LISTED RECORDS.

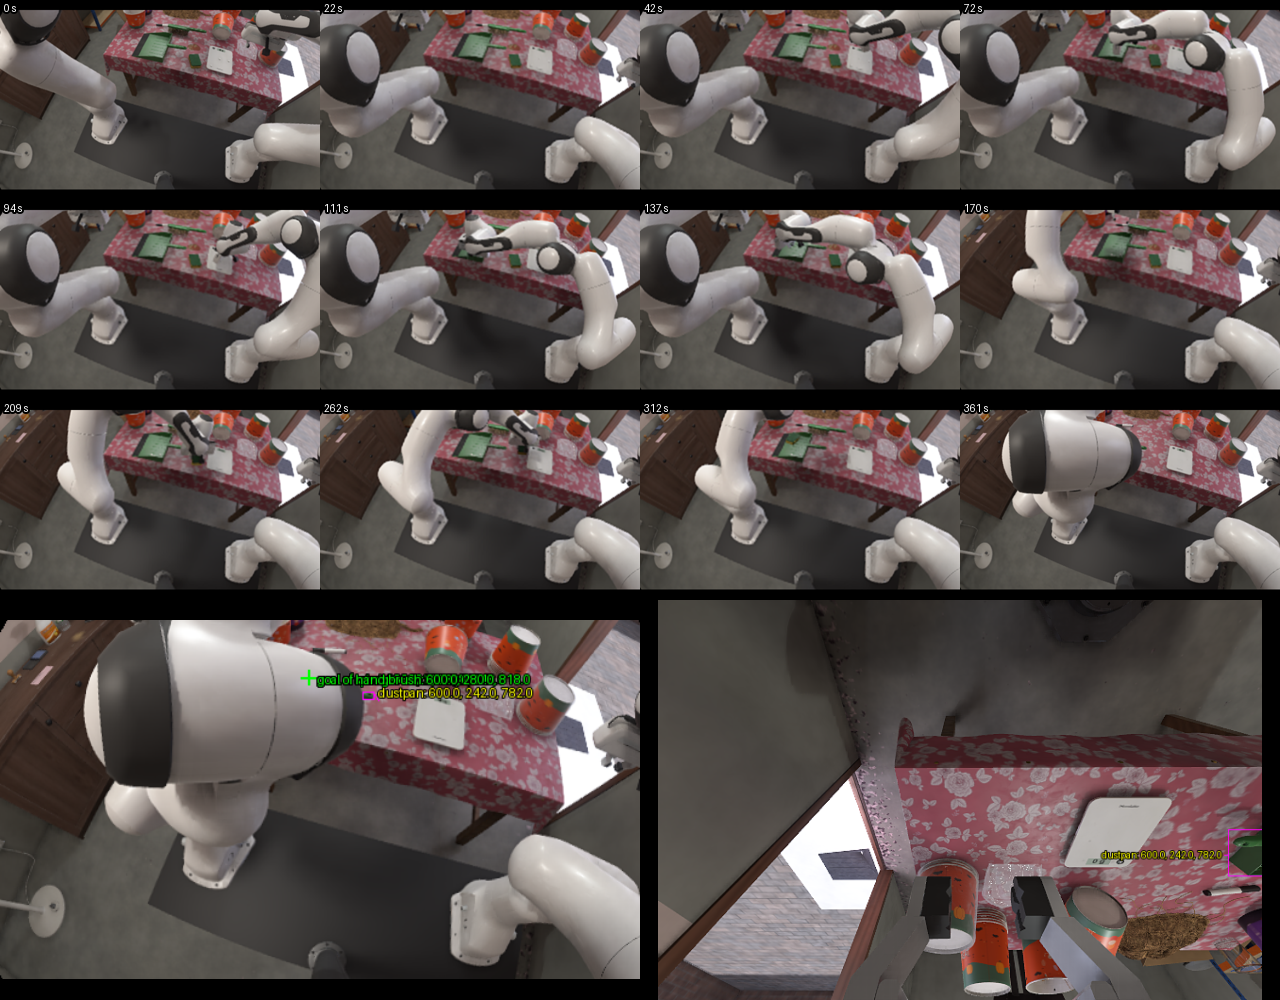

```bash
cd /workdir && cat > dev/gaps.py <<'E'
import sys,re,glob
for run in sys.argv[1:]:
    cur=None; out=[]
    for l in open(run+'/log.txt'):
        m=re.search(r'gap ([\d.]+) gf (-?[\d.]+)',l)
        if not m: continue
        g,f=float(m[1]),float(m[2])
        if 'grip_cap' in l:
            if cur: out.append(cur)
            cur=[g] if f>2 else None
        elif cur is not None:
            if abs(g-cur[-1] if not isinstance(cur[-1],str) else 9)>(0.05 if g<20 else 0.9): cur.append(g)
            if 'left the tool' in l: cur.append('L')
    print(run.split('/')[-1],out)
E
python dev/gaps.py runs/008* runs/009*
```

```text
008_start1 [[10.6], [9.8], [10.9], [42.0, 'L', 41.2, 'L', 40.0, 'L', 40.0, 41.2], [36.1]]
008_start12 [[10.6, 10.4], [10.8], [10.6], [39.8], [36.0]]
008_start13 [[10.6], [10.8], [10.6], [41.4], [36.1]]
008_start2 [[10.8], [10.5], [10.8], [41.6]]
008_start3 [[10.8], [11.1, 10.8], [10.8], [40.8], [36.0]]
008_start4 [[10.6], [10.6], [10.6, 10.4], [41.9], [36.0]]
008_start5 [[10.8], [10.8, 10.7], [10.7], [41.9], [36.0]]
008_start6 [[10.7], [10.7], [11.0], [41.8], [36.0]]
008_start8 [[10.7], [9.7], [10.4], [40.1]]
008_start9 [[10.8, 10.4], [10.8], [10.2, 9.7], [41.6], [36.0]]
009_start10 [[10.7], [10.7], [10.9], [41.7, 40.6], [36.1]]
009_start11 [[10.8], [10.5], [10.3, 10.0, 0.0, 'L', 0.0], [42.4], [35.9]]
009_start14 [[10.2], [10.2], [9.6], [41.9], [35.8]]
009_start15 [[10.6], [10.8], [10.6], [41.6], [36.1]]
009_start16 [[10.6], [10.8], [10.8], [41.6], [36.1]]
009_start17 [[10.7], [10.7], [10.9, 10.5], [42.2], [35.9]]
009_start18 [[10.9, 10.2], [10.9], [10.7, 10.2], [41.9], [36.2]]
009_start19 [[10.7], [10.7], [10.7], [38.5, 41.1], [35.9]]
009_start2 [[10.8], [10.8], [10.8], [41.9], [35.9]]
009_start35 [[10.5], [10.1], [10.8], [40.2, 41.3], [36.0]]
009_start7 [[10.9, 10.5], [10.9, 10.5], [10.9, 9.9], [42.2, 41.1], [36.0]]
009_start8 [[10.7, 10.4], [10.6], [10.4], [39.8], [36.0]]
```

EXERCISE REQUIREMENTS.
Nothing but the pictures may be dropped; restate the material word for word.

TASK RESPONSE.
```bash
cd /workdir && cat > dev/gaps.py <<'E'
import sys,re,glob
for run in sys.argv[1:]:
    cur=None; out=[]
    for l in open(run+'/log.txt'):
        m=re.search(r'gap ([\d.]+) gf (-?[\d.]+)',l)
        if not m: continue
        g,f=float(m[1]),float(m[2])
        if 'grip_cap' in l:
            if cur: out.append(cur)
            cur=[g] if f>2 else None
        elif cur is not None:
            if abs(g-cur[-1] if not isinstance(cur[-1],str) else 9)>(0.05 if g<20 else 0.9): cur.append(g)
            if 'left the tool' in l: cur.append('L')
    print(run.split('/')[-1],out)
E
python dev/gaps.py runs/008* runs/009*
```

```text
008_start1 [[10.6], [9.8], [10.9], [42.0, 'L', 41.2, 'L', 40.0, 'L', 40.0, 41.2], [36.1]]
008_start12 [[10.6, 10.4], [10.8], [10.6], [39.8], [36.0]]
008_start13 [[10.6], [10.8], [10.6], [41.4], [36.1]]
008_start2 [[10.8], [10.5], [10.8], [41.6]]
008_start3 [[10.8], [11.1, 10.8], [10.8], [40.8], [36.0]]
008_start4 [[10.6], [10.6], [10.6, 10.4], [41.9], [36.0]]
008_start5 [[10.8], [10.8, 10.7], [10.7], [41.9], [36.0]]
008_start6 [[10.7], [10.7], [11.0], [41.8], [36.0]]
008_start8 [[10.7], [9.7], [10.4], [40.1]]
008_start9 [[10.8, 10.4], [10.8], [10.2, 9.7], [41.6], [36.0]]
009_start10 [[10.7], [10.7], [10.9], [41.7, 40.6], [36.1]]
009_start11 [[10.8], [10.5], [10.3, 10.0, 0.0, 'L', 0.0], [42.4], [35.9]]
009_start14 [[10.2], [10.2], [9.6], [41.9], [35.8]]
009_start15 [[10.6], [10.8], [10.6], [41.6], [36.1]]
009_start16 [[10.6], [10.8], [10.8], [41.6], [36.1]]
009_start17 [[10.7], [10.7], [10.9, 10.5], [42.2], [35.9]]
009_start18 [[10.9, 10.2], [10.9], [10.7, 10.2], [41.9], [36.2]]
009_start19 [[10.7], [10.7], [10.7], [38.5, 41.1], [35.9]]
009_start2 [[10.8], [10.8], [10.8], [41.9], [35.9]]
009_start35 [[10.5], [10.1], [10.8], [40.2, 41.3], [36.0]]
009_start7 [[10.9, 10.5], [10.9, 10.5], [10.9, 9.9], [42.2, 41.1], [36.0]]
009_start8 [[10.7, 10.4], [10.6], [10.4], [39.8], [36.0]]
```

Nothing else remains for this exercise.